A long time ago, my favorite ice cream flavor was Cherry Vanilla. Oh, the ice cream was mediocre – the vanilla was more aspirational than actual – but the cherries were amazing to my very young palate. It was a delight, on taking a mouthful of bland milky coldness, to suddenly come across a sweet piece of maraschino, just waiting to be bitten into and chewed.

That was my first read of this book. Overall, it seemed… disconnected, aimless. But it was loaded with wonderful cherries, like the quote above. So I kept reading.

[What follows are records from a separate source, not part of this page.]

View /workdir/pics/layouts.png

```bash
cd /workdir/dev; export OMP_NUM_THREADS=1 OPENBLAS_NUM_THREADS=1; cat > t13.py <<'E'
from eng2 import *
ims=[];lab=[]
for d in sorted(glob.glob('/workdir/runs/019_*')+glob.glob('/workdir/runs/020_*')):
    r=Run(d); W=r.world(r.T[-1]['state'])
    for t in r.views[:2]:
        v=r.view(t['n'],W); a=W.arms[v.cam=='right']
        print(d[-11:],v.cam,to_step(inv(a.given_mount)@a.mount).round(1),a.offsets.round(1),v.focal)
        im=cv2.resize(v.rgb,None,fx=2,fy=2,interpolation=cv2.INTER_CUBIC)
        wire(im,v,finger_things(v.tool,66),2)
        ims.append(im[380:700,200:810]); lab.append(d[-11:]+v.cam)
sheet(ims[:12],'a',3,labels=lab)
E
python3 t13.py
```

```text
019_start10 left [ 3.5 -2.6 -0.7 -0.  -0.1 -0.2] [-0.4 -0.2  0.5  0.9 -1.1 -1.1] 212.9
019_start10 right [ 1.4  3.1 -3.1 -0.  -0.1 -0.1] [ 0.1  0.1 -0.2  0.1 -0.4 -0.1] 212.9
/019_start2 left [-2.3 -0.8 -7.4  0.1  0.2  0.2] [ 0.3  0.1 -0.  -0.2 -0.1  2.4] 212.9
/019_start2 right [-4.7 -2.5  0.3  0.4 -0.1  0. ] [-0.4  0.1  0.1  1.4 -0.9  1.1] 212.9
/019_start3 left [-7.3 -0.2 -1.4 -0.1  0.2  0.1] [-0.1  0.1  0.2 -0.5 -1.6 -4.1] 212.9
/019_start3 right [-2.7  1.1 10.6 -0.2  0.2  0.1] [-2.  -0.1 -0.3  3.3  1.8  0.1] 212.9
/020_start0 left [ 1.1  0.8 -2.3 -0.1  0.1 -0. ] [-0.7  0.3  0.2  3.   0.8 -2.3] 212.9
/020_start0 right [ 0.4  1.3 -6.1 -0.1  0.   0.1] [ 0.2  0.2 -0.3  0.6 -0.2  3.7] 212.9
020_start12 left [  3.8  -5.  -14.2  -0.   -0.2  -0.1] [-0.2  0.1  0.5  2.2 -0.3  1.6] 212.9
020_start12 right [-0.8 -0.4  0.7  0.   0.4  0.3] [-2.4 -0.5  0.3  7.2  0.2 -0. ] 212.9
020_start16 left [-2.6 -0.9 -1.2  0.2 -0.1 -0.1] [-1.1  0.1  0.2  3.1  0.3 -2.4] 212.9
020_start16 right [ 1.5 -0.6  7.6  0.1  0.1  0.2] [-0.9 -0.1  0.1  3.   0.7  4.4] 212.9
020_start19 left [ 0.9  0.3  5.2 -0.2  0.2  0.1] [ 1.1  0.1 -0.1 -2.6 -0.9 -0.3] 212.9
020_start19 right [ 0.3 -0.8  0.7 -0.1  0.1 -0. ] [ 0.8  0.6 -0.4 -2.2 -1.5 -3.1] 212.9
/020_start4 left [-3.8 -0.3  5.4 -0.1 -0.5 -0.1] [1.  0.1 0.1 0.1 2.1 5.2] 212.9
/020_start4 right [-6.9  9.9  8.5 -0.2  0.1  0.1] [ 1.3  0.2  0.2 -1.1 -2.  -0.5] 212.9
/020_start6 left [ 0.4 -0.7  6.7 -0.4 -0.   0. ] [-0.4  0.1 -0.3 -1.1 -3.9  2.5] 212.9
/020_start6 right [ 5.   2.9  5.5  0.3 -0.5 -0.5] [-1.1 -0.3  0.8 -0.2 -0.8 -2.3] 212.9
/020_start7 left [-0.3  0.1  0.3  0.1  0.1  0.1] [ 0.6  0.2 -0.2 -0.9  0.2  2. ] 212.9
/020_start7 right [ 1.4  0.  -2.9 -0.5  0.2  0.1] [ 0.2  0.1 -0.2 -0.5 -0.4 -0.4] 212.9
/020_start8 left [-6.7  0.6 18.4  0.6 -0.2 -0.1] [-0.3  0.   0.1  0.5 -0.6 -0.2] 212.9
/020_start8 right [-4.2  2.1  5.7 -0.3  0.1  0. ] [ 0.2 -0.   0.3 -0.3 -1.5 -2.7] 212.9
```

My second read – really, at first more of a skim, looking for cherries to pick out and quote, that turned into a semi-read – was more like when I discovered Ben & Jerry’s Cherry Garcia years later. The ice cream had a wonderful flavor and texture of its own, and the cherries – oh, the cherries were even better, because they were real dark red-black cherries, often whole ones, not the slivers of candied maraschinos from my past. And then there were the fudge flakes, which weren’t there before at all.

It all started, that second read, with the ultimate fudge flake, the epigraph from Proust:

But the characteristic feature of the ridiculous age I was going through—awkward indeed but by no means infertile—is that we do not consult our intelligence and that the most trivial attributes of other people seem to us to form an inseparable part of their personality. In a world thronged with monsters and with gods, we know little peace of mind. There is hardly a single action we perform in that phase which we would not give anything, in later life, to be able to annul. Whereas what we ought to regret is that we no longer possess the spontaneity which made us perform them. In later life we look at things in a more practical way, in full conformity with the rest of society, but adolescence is the only period in which we learn anything.

MARCEL PROUST, In Search of Lost Time, Volume II: Within a Budding Grove

What made this stand out a lot more than it had before was reading it almost immediately after reading the final paragraph of the book:

When I got back to school in the fall, I changed my major from linguistics and didn’t take any more classes in the philosophy or psychology of language. They had let me down. I hadn’t learned what I had wanted to about how language worked. I hadn’t learned anything at all.

That final paragraph struck me as seriously ironic. Selin – the protagonist of the book – maybe hadn’t learned what she expected to learn, or what she wanted to learn, as reality rolled over her naïve assumptions of what she’d learn. But she’d definitely learned a lot. If nothing else, she’d learned that nobody knew what they were doing, and knowing you don’t know is the beginning of wisdom. Ahem, forgive me, I’ve been hanging out with Socrates way too much over the past few months, scratch that last thing as my own imposition upon the text.

I chose to read this because so many reviewers were wetting their pants over it, both when it was originally published in 2017, and when her second book, Either/Or, came out in May 2022. Initially I’d demurred, because I felt like I would have to read Dostoevsky first, and while that’s something I’m probably going to have to do some day if I live long enough, I didn’t feel like slogging through 700 pages of Russian angst quite yet. Then I found out Batuman’s Idiot was a Harvard freshman, which made it a campus novel, and since I love campus novels, I brought it home. Too late, I discovered only the first half is a campus novel. And, like a lot of campus novels, it soaks itself in a blighted romance before it turns into a combination travelogue and coming-of-age story. If eighteen – nineteen, actually – seems a little late for coming of age these days, well, either there was a resurgence of virginity in the 1995 Harvard freshman class, or Batuman chose to make her character – several characters – especially naïve.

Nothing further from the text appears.